Он останавливает коня на перевале,
Чтобы отыскать глазами вершины Арарата…
"Кавказ принял нас в свое святилище",
Когда ты просыпаешься
И распахиваешь окна,
Локаторы пеленгуют пространство.
Часы показывают московское время,
И самолет преодолевает звуковой барьер.

На референдуме о судьбе Союза, вместе или порознь, Эдуард Григорьевич поставил "за", вместе, жену и дочь подхватил и нес поток, они – "против", Майя Михайловна разрывалась между телевизором и "Эхом Москвы", легко выходила на баррикады защищать демократию – "Смотри, чтоб тебя там не раздавили", – он говорил ей в спину, что он думал про смерть Империи – неизвестно, только обрывки: "Горбачеву не надо было ничего говорить, а тихо дать мужикам землю. А они бы из-за забора закидали нас колбасой", "Жданов грязно обругал Зощенко и Ахматову, но ведь правильно выбрал лучших!"

"Россия – страна кладов Кощея, позарыты на каждом шагу", "Сталинский режим, совершенно вненациональный, даже внечеловеческий, во внешней политике осуществил все чаяния Российской Империи. Поэтому старые интеллигенты не могли напрочь отрицать Сталина. Они видели кровь, но ценили силу", "Сталин сделал адскую машину, и она идет по рельсам. Но он никому не сказал, как она устроена. Дергаем за одно, а срабатывает другое". По пути, посреди зимы, согласно кивая, мы ругали урода Ельцина, демократическое быдло, презирающее наше Отечество, и в счастливом облегчении от совпадений я трогал будни: "Ну, а за кого будете на выборах в Госдуму голосовать?". – "За Карякина". – "За Карякина?!" (Вот за это самое то, что гвоздили мы сейчас, в самом похабном варианте?!) – "Да. Он алкоголик".
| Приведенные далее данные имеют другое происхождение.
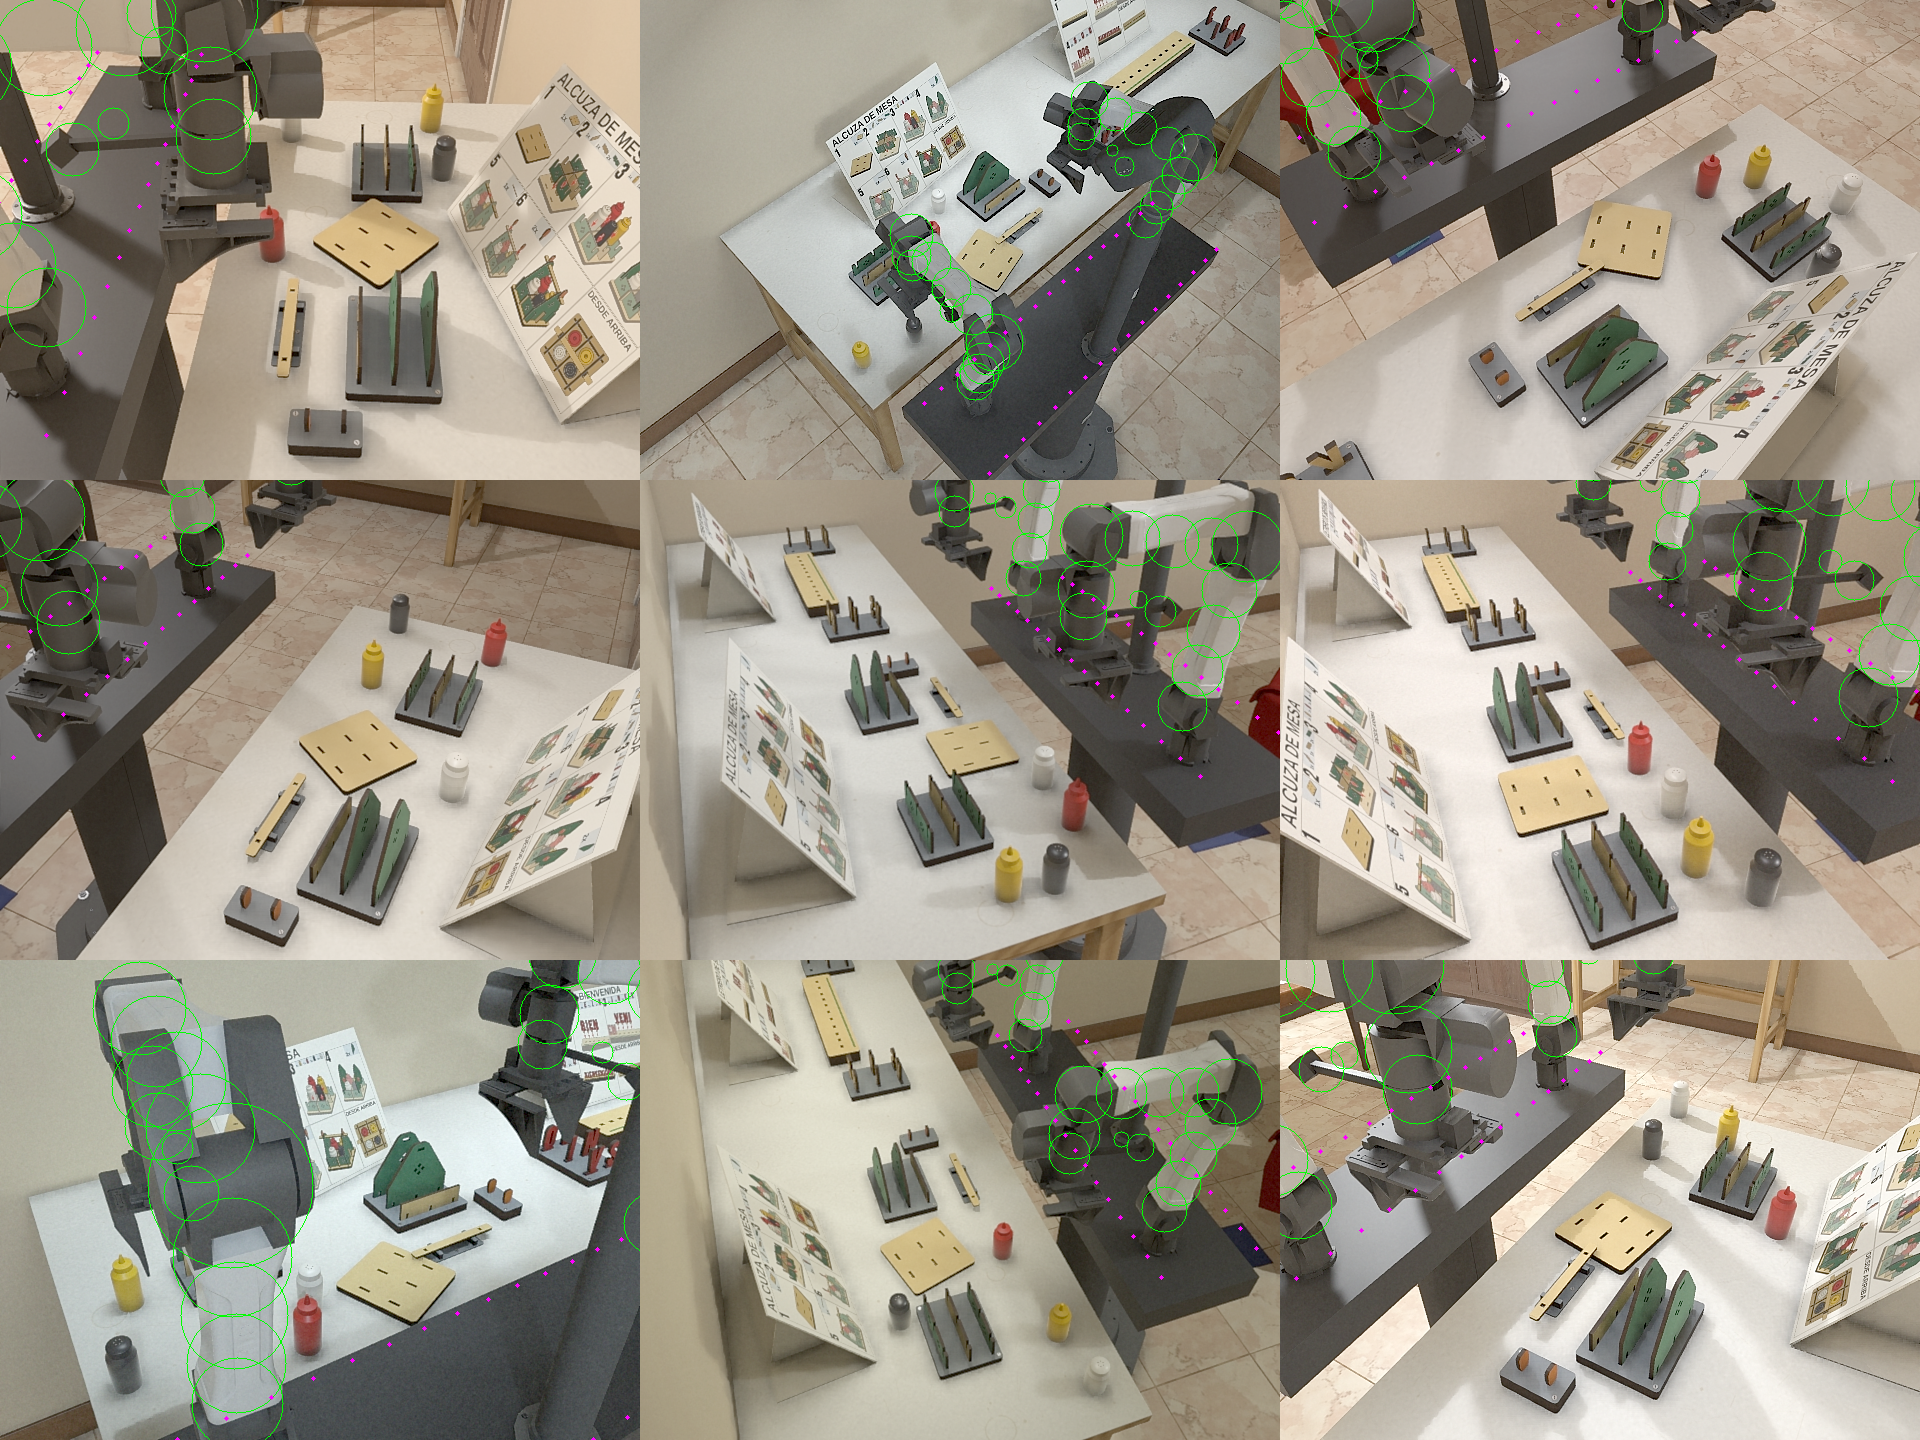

Через три месяца после смерти Эдуарда Григорьевича Бабаева, в июне, его семья попросила меня забрать тираж его последней книги из издательства. Я страдал: поймаю ли на Поварской свободный грузовик, но тираж – две пачки книжек тоньше школьной тетрадки – поместился в одной сумке, я ехал на частнике и листал. "Рекламная библиотечка поэта", "Собиратель трав". Тираж 1000 экземпляров. Цена договорная.

"Задумали для поддержки писателей издать крохотные книжечки стихов, чуть ли не всем. Дошла очередь до меня. Я рукопись сдал, к печати она двигалась медленно. И как-то зашел в издательство, там сидит серьезный человек "на рукописях", обстоятельный, все знает, про каждого у него в блокноте записано, раскрывает и читает. Я ему говорю: "Хотел внести некоторые исправления. Посидел тут с рукописью на свободе и в голову пришло…". Он просто взорвался: "Где вы нашли свободу?!". Я: "Хочу переделать буквально пару строф". – "Как фамилия?" – "Бабаев". "Так, Бабаев… – человек полистал блокнот. – Нельзя. Ваша рукопись уже в производстве". – "Так вот же она на полке лежит". – "Это уже не ваша рукопись. Это наша рукопись. Вы что хотите, чтобы мы ее дважды редактировали?" – "Жаль. А вот в девятнадцатом веке один литератор прибежал в типографию, где печаталась его книга, и умолял дать ему возможность внести исправления. Наборщики качали головами: поздно, уже вертятся машины. Литератор сорвал с руки золотые часы: вам! Наборщики: а-а, ладно, где там ваши правки, только живей!" Человек "на рукописях" внимательно выслушал и осведомился: "Часики при вас?"".